The effect of PO after PR and main filter treatment on TW was observed (Table 1). Regarding mineral contents, Ca increased from 0.14 to 0.73 mg/L after PO. The effects of PO on Na, K, and Mg did not show a consistent pattern. Na changed from −0.3 to 0.03 mg/L after PO treatment. K decreased in the UF and CSM (p < 0.05) filters, and Mg levels significantly increased in NF and RO (p < 0.05). The PO seemed to give water taste for RO treatment by adding Ca and Mg.
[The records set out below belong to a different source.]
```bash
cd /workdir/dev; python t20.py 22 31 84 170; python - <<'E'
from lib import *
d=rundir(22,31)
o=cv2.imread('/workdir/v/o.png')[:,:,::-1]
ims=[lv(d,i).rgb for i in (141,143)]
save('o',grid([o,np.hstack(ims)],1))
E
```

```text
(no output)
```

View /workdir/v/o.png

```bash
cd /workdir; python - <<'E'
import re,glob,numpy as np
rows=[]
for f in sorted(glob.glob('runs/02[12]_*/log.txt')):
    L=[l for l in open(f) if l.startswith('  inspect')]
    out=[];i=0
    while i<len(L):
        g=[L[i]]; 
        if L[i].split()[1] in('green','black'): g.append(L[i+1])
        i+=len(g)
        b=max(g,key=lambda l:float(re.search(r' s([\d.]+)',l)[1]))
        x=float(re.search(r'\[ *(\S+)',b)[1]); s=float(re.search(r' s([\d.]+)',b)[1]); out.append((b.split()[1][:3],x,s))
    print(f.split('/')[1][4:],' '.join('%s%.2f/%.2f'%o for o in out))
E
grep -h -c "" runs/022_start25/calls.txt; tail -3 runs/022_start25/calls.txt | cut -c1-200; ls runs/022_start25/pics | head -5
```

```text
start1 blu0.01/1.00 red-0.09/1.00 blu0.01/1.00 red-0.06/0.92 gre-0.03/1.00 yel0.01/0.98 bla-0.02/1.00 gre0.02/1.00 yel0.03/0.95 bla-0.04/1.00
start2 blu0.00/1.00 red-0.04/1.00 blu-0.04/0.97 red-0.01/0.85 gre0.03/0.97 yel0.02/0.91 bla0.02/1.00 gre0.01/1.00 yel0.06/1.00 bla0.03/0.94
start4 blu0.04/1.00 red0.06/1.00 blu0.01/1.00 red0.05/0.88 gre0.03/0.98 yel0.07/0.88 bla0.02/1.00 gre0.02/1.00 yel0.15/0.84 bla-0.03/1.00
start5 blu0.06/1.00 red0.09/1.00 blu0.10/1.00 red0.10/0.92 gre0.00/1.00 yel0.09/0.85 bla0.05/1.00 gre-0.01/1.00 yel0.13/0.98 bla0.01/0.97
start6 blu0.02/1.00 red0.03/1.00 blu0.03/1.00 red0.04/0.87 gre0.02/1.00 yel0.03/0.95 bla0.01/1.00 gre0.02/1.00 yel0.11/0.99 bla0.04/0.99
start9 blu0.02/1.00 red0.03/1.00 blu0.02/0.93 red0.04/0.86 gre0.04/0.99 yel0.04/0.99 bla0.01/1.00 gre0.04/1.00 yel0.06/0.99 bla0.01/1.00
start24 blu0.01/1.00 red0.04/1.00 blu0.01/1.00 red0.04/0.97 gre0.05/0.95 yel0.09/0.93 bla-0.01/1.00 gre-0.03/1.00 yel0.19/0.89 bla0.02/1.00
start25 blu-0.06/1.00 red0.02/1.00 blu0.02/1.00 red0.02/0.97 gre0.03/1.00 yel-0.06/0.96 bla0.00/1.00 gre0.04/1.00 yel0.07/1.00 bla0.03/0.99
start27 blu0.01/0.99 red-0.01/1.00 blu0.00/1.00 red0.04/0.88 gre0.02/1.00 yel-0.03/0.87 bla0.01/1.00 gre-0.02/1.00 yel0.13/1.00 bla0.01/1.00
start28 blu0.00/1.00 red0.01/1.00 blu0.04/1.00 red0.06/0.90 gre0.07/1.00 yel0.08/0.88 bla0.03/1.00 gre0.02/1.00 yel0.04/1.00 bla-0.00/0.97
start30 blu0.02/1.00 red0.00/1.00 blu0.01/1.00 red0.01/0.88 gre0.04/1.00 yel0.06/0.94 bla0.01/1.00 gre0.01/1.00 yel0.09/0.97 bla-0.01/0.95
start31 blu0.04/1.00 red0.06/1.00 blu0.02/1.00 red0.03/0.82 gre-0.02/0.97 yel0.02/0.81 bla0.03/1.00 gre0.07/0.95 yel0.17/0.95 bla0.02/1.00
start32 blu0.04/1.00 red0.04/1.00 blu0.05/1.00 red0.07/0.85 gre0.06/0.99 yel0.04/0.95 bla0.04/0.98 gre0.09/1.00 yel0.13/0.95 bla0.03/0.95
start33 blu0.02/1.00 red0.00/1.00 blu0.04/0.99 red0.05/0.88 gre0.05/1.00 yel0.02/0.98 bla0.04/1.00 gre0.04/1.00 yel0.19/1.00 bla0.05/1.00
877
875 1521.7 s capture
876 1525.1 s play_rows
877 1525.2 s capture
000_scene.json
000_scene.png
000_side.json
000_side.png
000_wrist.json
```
Regarding anion contents, Cl- was derived from the purification process at the water plant.
NO3 and SO42− were generated by heterogeneous and homogeneous reactions of SO2 and NOx emitted from industrial areas [28]. After PR filtration, there was no significant difference in the removal of NO3 other than in the PR-RO treatment. In SO42− removal, the main filters were statistically effective (p < 0.05), and the RO filter was the most effective in removing all SO42− in the water. Attaching PO decreased NO3 and SO42− effectively, while Cl increased significantly (p < 0.05). NO3 decreased by 0.18–0.61 mg/L, and SO42− decreased by 0–1.22 mg/L. The Cl- concentration increased by 0.14–0.99 mg/L.
To present overall sample loading to the two-dimensional plot, a PCA was conducted (Figure 2). The PCA plot explained 97.44% of the total variations (F1: 95.33%, F2: 2.11%). Additionally, the samples were grouped into three clusters according to the AHC analysis. The TW was on the right side of the plot, which meant that the TW had the highest contents of minerals and anions. PR with UF, CU, and AN filtered samples were grouped together, and the RO filtered samples were on the left side of the plot, which meant that the RO filtered most of minerals and anions.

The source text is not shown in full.